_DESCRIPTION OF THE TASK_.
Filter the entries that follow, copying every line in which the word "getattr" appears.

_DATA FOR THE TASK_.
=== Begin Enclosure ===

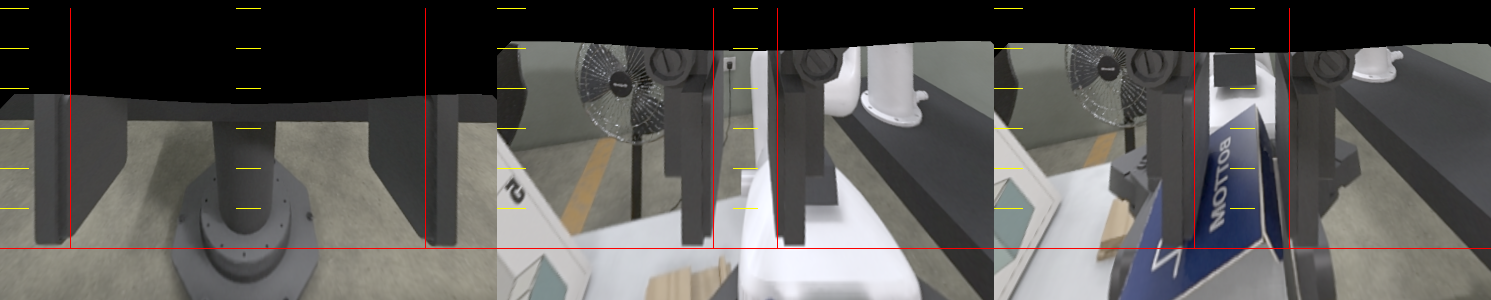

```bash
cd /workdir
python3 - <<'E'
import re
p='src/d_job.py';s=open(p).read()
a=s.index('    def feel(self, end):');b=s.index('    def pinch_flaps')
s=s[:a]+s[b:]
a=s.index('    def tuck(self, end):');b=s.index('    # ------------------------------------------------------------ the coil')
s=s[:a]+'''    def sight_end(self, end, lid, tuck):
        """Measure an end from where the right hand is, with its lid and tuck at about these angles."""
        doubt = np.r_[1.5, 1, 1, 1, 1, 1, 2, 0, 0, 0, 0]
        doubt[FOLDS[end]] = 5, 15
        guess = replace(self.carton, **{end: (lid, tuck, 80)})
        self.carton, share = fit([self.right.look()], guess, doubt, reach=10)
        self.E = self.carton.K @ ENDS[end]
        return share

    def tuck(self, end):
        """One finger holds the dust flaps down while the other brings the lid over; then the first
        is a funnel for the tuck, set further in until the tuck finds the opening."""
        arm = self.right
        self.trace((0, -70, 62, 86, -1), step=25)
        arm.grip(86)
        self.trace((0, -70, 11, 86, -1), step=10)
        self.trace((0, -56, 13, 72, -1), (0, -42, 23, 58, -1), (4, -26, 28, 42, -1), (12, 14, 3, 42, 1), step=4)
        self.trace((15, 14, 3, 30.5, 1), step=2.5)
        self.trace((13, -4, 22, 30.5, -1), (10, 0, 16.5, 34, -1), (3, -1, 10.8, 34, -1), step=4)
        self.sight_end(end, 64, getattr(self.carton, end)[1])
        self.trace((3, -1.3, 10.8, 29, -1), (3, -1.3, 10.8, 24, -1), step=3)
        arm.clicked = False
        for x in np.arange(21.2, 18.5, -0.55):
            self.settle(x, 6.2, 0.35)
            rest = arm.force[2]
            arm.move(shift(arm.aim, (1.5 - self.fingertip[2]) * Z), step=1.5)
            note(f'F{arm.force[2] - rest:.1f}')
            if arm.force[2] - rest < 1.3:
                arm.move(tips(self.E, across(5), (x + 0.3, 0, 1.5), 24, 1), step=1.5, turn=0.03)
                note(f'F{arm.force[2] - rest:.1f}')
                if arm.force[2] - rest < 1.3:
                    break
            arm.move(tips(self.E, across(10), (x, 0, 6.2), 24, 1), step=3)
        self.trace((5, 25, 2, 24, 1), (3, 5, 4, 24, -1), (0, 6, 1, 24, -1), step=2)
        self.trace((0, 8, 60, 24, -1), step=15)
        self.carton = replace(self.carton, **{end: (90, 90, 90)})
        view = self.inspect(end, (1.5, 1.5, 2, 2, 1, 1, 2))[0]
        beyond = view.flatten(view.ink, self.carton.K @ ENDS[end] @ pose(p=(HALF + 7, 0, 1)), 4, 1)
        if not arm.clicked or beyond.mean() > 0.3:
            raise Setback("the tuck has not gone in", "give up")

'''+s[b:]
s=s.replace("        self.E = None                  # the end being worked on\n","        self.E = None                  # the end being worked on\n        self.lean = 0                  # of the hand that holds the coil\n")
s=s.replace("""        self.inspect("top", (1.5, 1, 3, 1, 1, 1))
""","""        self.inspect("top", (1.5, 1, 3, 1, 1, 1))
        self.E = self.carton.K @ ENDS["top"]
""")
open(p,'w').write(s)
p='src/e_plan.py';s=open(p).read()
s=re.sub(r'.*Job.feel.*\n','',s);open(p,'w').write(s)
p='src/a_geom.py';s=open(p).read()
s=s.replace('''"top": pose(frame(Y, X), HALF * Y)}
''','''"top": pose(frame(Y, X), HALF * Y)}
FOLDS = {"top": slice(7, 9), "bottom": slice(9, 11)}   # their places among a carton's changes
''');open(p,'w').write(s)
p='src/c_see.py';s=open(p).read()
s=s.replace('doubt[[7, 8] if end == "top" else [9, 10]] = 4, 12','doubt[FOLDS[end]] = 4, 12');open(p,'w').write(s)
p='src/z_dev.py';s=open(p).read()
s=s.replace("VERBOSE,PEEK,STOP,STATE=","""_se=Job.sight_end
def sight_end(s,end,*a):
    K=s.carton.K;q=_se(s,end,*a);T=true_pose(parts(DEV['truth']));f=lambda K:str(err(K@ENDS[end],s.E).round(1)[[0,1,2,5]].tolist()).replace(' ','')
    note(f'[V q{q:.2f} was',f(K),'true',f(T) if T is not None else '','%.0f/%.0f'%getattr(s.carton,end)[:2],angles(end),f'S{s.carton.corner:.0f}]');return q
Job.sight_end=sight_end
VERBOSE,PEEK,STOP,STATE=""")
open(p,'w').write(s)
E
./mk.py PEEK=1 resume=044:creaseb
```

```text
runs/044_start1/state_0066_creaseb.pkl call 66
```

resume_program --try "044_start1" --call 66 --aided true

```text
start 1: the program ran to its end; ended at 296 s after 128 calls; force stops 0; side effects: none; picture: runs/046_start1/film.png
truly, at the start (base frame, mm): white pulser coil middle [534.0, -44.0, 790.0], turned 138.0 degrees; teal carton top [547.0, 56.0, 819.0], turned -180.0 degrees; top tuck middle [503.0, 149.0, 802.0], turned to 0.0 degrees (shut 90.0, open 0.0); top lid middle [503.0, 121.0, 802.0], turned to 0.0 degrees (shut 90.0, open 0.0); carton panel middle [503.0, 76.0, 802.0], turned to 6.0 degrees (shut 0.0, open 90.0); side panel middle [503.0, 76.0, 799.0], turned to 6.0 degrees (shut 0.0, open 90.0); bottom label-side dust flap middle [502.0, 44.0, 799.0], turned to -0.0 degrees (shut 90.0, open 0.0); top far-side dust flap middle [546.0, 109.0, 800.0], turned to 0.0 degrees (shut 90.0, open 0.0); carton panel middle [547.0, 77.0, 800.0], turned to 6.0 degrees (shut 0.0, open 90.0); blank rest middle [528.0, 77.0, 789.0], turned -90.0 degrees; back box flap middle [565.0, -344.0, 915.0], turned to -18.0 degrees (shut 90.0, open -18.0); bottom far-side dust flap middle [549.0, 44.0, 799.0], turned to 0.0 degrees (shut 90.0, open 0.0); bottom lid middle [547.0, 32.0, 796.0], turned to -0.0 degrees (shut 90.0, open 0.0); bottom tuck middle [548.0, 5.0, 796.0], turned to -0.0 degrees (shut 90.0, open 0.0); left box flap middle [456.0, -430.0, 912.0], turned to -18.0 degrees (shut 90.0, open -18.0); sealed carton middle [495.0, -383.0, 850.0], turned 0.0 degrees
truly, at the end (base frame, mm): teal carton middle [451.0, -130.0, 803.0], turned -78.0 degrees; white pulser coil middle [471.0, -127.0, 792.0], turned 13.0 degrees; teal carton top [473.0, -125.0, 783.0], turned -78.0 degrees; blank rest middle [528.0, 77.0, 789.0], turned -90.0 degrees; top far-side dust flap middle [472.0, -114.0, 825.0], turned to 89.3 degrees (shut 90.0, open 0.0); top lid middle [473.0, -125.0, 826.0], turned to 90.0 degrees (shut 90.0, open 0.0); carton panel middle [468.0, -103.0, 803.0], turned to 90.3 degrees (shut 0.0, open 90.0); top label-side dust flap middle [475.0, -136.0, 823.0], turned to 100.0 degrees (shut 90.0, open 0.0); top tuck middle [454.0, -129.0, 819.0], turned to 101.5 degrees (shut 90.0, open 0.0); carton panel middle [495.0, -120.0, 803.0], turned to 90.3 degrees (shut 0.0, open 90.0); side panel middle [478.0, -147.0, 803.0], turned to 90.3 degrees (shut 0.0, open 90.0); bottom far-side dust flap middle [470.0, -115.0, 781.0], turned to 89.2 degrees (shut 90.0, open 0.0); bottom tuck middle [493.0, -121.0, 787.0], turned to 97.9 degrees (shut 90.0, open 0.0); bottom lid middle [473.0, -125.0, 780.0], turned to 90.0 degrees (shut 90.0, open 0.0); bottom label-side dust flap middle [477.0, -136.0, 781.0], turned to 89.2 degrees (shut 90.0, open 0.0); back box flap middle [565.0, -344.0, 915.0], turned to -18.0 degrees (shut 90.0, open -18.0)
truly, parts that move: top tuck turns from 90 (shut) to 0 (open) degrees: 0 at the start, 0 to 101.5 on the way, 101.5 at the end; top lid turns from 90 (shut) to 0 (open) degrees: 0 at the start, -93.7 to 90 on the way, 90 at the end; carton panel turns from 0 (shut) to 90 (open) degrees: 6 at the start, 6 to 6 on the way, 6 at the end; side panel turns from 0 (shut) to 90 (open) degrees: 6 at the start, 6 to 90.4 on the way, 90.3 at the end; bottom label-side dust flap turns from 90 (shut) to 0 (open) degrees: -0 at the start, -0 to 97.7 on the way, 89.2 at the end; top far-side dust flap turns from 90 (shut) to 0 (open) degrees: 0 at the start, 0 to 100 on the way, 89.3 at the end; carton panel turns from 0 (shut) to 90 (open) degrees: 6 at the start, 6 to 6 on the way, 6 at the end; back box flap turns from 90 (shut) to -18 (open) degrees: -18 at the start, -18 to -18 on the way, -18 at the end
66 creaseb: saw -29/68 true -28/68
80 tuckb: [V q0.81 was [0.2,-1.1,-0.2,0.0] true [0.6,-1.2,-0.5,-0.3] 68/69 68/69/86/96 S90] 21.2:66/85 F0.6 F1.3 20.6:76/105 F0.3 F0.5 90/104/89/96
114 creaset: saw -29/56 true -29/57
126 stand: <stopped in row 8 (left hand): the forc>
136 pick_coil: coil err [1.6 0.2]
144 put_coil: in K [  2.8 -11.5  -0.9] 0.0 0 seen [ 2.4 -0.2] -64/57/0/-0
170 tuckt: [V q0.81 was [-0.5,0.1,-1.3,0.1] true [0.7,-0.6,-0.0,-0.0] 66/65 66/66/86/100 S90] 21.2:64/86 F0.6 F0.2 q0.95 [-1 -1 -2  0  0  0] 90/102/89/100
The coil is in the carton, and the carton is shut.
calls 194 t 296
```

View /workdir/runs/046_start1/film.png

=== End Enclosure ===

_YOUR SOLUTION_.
        self.sight_end(end, 64, getattr(self.carton, end)[1])
    note(f'[V q{q:.2f} was',f(K),'true',f(T) if T is not None else '','%.0f/%.0f'%getattr(s.carton,end)[:2],angles(end),f'S{s.carton.corner:.0f}]');return q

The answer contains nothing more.